Outside of reliance on Sutton, Perez merely states that the jury must decide whether the amount of time Perez was detained was reasonable under the Fourth Amendment. See DE 87 at 5. But Perez offers no evidence that Weaver unreasonably prolonged the stop once he ascertained Perez's identity. See United States v. Sharpe, 105 S.Ct. 1568, 1575 (1985) (“In assessing whether a detention is too long in duration to be justified as an investigative stop, [the Court] . . . examine[s] whether the police diligently pursued a means of investigation that was likely to confirm or dispel their suspicions quickly, during which time it was necessary to detain the defendant.”). Indeed, Perez concedes that the seizure concluded once Weaver ran his license plate. DE 1 at 9 ¶¶ 21-22. Weaver ran the plate because Perez refused to provide his and the minors' identities. In short, Perez fails to meet his burden that Weaver's “conduct violated a right so clearly established that any official in his position would have clearly understood that he was under an affirmative duty to refrain from such conduct.” On this record, there is no genuine issue, and summary judgment is warranted.
Once a defendant raises a qualified immunity argument, the plaintiff must define the clearly established law with “a ‘high degree of specificity.'” District of Columbia v. Wesby, 138 S.Ct. 577, 590 (2018) (quoting Mullenix v. Luna, 136 S.Ct. 305, 309 (2015)); see also White v. Pauly, 137 S.Ct. 548, 552 (2017) (“The panel majority misunderstood the ‘clearly established' analysis: It failed to identify a case where an officer acting under similar circumstances as Officer White was held to have violated the Fourth Amendment.”). Here, Perez fails to identify a case clearly marking the boundary and proscribing Weaver's management.
b. Fifth Amendment Claim
Next, Weaver seeks summary judgment on Perez's “Acts in excess of Amendment IV: Retaliation for assertion of Right to Remain Silent as per Amendment V” claim. See DE 86-1 at 17. Perez's response, with respect to defense against summary judgment, is silent on this claim, constituting a waiver. See Alexander v. Carter for Byrd, 733 Fed.Appx. 256, 261 (6th Cir. 2018) (“When a plaintiff ‘fails to address [a claim] in response to a motion for summary judgment,' the claim is deemed waived.” (alteration in original) (quoting Haddad v. Sec'y, U.S. Dept. of Homeland Sec., 610 Fed.Appx. 567, 568-69 (6th Cir. 2015)). In any event, to assert a Fifth Amendment claim, “there must be a criminal case or at least the initiation of legal proceedings in order for that privilege to be asserted.” Wright v. Genesee Cnty. Corp., 659 F.Supp.2d 842, 850 (E.D. Mich. 2009) (citing Chavez v. Martinez, 123 S.Ct. 1994, 2001-02 (2003)). Simply put, “police questioning does not constitute a ‘case'” that would invoke Perez's Fifth Amendment right. Chavez, 123 S.Ct. at 2001. Further, again, Plaintiff identifies no case standing for the proposition that an officer proceeding to investigate in the face of refused identification somehow violates the constitution. Summary judgment is appropriate.

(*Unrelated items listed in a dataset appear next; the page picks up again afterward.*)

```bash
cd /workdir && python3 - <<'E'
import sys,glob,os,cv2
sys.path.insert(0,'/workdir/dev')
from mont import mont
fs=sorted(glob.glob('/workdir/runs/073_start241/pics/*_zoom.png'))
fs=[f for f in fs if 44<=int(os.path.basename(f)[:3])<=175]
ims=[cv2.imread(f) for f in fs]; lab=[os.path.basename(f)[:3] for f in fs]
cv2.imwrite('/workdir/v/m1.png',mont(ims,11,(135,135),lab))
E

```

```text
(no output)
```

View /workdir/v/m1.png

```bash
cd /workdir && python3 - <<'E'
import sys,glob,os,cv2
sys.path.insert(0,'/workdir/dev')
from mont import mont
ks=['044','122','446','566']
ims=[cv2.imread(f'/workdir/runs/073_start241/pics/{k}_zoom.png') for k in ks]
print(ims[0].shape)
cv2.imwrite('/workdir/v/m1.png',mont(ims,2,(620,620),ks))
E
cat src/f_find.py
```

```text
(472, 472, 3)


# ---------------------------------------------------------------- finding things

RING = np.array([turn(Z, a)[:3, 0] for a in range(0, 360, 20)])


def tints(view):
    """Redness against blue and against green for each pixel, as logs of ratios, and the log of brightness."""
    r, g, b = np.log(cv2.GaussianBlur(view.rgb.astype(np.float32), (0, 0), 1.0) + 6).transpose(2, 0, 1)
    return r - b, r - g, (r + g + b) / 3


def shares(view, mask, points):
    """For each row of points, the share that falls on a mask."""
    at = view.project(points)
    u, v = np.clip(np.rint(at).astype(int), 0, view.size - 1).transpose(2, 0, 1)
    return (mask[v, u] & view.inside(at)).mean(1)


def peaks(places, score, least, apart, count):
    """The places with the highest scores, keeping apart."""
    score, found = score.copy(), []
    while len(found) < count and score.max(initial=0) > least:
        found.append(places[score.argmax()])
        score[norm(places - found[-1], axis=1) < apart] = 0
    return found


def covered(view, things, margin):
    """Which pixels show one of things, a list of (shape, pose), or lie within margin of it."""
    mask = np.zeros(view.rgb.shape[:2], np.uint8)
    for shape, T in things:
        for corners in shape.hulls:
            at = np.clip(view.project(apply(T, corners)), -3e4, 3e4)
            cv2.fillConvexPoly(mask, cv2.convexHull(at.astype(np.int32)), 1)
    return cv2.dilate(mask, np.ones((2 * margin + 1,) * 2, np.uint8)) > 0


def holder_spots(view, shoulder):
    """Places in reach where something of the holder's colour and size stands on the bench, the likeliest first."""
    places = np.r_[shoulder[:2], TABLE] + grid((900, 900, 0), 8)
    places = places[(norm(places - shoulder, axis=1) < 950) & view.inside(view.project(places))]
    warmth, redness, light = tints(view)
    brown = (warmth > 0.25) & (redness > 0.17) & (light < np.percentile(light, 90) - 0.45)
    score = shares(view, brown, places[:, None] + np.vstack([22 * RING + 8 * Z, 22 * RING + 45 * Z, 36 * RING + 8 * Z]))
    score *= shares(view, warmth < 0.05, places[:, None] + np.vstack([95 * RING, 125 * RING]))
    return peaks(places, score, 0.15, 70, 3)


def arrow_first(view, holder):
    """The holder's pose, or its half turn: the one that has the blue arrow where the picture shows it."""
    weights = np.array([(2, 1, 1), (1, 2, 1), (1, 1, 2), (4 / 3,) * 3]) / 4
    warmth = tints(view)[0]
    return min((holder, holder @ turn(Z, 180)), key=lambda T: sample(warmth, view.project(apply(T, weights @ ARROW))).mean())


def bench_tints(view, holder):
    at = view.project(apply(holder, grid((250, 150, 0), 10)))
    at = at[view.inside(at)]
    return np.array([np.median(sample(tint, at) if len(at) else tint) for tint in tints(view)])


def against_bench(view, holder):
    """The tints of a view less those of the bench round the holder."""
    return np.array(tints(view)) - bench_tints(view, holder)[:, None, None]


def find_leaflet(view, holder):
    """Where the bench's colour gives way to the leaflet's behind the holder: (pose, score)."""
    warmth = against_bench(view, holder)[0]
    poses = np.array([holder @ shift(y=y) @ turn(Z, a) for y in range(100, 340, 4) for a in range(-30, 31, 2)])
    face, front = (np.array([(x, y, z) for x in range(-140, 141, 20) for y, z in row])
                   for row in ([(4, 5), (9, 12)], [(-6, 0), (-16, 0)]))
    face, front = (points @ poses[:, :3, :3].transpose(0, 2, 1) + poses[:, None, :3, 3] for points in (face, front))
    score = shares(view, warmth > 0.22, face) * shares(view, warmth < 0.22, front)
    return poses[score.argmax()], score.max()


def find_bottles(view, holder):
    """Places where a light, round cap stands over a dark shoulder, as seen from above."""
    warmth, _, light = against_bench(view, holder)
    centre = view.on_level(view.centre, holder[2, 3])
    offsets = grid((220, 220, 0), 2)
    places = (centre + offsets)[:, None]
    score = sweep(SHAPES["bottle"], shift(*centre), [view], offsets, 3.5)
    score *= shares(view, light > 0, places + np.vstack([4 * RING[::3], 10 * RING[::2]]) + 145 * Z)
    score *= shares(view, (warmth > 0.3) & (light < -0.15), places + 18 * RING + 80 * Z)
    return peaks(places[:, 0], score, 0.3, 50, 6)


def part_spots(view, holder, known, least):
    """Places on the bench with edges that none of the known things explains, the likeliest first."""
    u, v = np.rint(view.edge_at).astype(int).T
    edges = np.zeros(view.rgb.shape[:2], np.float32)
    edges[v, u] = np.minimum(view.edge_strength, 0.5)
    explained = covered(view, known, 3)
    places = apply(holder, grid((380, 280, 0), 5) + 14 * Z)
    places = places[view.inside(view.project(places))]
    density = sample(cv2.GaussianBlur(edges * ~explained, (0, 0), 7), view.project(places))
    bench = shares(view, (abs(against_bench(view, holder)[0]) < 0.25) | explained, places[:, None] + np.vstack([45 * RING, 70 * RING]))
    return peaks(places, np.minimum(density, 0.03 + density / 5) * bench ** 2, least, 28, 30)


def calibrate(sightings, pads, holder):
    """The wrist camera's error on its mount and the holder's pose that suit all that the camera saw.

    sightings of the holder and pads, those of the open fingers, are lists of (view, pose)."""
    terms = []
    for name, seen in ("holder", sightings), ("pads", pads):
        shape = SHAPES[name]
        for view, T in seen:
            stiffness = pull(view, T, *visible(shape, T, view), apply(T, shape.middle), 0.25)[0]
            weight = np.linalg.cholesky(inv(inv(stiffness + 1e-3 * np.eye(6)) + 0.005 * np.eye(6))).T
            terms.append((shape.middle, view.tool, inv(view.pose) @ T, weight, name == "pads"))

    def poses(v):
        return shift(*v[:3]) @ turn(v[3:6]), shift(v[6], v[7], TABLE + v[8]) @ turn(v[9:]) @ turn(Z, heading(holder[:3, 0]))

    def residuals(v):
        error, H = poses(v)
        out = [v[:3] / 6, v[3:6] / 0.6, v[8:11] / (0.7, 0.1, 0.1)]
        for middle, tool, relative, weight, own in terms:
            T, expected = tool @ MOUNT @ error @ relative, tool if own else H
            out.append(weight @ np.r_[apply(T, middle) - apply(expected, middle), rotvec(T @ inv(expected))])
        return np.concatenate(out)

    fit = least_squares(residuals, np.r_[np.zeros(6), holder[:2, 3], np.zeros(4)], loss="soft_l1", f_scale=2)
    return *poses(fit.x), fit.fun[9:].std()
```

c. Tortious Breach of Contract
Next, Weaver seeks summary judgment on Perez's “tortuous [sic] breach of contract” claim. See DE 86-1 at 18 (quoting DE 1 at 15). Perez fails to respond to this argument, again, abandoning the claim. See Alexander, 733 Fed.Appx. at 261. Even if the Court were to consider the claim's merits, outside perhaps of insurance law, Kentucky law does not provide for such a claim, so it fails. Even construing the claim as a breach of contract claim, Perez identifies no contract between him and Weaver or him and anyone else. At most, and charitably read, the Complaint vaguely references an “oath,” but Perez places no evidence in the record and the Court is unaware of any law recognizing an individual citizen's right to prosecute such a theory.Accordingly, summary judgment is proper.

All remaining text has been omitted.